(N/A) Consider a point charge $q$ placed at the origin. The electric field $\overrightarrow{E}$ at a distance $r$ from the charge $q$ is given by Coulomb's law as:
$\overrightarrow{E} = \frac{1}{4 \pi \varepsilon_{0}} \cdot \frac{q}{r^{2}} \hat{r}$
Now,consider a spherical Gaussian surface of radius $r$ centered at the charge $q$. The electric flux $\phi_E$ through this surface is given by the surface integral:
$\phi_E = \oint \overrightarrow{E} \cdot d\overrightarrow{s}$
Since the electric field $\overrightarrow{E}$ is radial and the area vector $d\overrightarrow{s}$ is also radial (outward normal),the angle between them is $0^\circ$. Thus,$\overrightarrow{E} \cdot d\overrightarrow{s} = E ds \cos(0^\circ) = E ds$.
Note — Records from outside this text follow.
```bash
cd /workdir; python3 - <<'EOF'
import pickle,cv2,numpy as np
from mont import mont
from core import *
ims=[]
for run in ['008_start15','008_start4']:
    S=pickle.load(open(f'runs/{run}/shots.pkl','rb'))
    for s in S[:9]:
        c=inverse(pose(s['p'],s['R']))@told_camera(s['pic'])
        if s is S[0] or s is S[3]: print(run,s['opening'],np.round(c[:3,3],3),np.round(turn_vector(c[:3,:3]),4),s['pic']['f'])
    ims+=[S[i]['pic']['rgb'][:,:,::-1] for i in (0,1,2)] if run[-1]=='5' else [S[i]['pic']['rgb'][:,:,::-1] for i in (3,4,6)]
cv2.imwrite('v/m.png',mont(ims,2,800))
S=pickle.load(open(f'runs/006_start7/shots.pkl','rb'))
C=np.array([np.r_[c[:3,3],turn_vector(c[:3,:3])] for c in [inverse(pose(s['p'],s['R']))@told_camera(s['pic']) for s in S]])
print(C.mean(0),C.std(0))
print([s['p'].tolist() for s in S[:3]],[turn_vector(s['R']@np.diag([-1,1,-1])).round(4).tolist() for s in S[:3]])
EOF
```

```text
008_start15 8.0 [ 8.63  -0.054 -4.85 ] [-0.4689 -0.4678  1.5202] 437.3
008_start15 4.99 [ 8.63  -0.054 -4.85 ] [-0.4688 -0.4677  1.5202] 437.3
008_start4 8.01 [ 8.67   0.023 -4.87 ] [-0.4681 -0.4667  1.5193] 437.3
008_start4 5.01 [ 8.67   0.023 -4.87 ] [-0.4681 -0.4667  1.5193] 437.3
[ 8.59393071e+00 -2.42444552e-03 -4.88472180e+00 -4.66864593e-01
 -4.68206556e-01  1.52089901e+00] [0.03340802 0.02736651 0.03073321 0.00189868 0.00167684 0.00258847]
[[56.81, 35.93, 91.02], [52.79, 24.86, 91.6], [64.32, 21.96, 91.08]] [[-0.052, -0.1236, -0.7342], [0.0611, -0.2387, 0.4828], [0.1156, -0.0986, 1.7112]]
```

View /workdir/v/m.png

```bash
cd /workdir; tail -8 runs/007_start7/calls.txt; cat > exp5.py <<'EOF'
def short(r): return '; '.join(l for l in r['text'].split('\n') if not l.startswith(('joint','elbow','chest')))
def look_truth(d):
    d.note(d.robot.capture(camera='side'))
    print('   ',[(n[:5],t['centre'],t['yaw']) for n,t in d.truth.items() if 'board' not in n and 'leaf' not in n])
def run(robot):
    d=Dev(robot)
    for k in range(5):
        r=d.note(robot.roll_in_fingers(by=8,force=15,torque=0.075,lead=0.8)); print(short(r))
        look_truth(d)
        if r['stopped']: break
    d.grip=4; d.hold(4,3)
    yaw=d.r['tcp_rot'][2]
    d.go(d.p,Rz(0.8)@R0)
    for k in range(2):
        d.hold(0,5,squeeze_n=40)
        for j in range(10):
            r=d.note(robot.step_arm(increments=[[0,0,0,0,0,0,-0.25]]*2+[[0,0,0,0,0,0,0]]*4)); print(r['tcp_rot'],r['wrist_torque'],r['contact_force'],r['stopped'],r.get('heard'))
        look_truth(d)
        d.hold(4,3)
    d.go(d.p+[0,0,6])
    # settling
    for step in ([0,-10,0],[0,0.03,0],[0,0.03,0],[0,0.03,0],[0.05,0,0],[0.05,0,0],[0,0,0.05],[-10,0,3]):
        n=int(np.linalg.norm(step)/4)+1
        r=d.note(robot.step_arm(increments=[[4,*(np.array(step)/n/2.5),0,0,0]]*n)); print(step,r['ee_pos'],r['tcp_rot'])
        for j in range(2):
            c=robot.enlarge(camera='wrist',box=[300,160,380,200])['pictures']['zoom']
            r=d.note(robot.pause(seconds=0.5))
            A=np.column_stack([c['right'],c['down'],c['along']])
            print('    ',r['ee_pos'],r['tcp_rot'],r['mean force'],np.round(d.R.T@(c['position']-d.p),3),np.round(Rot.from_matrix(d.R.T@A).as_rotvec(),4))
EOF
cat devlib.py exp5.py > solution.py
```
$\phi_E = \oint E ds = E \oint ds$
Since $E$ is constant at all points on the spherical surface,and $\oint ds = 4 \pi r^{2}$ (the surface area of the sphere):
$\phi_E = \left( \frac{1}{4 \pi \varepsilon_{0}} \cdot \frac{q}{r^{2}} \right) \cdot (4 \pi r^{2})$
$\phi_E = \frac{q}{\varepsilon_{0}}$
This is Gauss's law: $\oint \overrightarrow{E} \cdot d\overrightarrow{s} = \frac{q}{\varepsilon_{0}}$.